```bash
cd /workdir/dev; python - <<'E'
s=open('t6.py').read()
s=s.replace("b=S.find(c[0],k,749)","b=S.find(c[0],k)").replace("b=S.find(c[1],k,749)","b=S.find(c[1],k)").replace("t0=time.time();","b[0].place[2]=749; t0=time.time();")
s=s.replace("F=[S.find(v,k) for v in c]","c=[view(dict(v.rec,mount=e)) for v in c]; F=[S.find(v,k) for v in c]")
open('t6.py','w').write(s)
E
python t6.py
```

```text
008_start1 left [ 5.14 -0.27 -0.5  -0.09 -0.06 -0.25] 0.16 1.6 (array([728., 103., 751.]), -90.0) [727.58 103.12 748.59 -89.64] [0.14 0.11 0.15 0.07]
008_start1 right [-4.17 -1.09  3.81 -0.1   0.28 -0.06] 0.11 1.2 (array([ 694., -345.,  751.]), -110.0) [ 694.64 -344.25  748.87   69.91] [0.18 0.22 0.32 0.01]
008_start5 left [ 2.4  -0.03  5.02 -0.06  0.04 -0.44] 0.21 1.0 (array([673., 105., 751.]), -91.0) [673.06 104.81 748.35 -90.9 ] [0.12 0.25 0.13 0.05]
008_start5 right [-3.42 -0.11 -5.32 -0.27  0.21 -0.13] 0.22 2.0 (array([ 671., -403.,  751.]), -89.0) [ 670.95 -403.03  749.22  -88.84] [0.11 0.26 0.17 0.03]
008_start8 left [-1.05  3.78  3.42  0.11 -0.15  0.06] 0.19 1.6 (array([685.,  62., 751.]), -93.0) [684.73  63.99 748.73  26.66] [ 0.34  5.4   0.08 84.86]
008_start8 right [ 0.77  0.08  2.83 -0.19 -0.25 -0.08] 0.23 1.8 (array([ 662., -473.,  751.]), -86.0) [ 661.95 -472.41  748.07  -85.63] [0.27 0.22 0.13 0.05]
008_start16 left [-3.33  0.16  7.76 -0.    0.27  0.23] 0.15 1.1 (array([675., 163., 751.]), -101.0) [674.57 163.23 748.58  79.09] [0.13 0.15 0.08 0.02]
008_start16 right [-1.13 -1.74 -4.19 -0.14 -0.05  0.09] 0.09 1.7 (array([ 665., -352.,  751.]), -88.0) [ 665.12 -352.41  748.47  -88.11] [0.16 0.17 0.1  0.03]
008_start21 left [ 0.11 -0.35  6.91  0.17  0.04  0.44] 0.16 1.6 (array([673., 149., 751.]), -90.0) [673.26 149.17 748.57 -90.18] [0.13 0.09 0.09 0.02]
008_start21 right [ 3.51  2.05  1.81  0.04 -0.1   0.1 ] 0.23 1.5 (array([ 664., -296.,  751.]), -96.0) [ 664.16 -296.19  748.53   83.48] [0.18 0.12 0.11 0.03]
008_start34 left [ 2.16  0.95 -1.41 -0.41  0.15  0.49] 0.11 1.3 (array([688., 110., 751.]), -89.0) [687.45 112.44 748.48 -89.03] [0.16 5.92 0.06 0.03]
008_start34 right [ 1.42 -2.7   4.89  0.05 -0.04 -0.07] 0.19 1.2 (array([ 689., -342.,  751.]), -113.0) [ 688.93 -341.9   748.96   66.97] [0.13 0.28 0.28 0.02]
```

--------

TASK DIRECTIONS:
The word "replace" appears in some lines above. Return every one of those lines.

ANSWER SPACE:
s=s.replace("b=S.find(c[0],k,749)","b=S.find(c[0],k)").replace("b=S.find(c[1],k,749)","b=S.find(c[1],k)").replace("t0=time.time();","b[0].place[2]=749; t0=time.time();")
s=s.replace("F=[S.find(v,k) for v in c]","c=[view(dict(v.rec,mount=e)) for v in c]; F=[S.find(v,k) for v in c]")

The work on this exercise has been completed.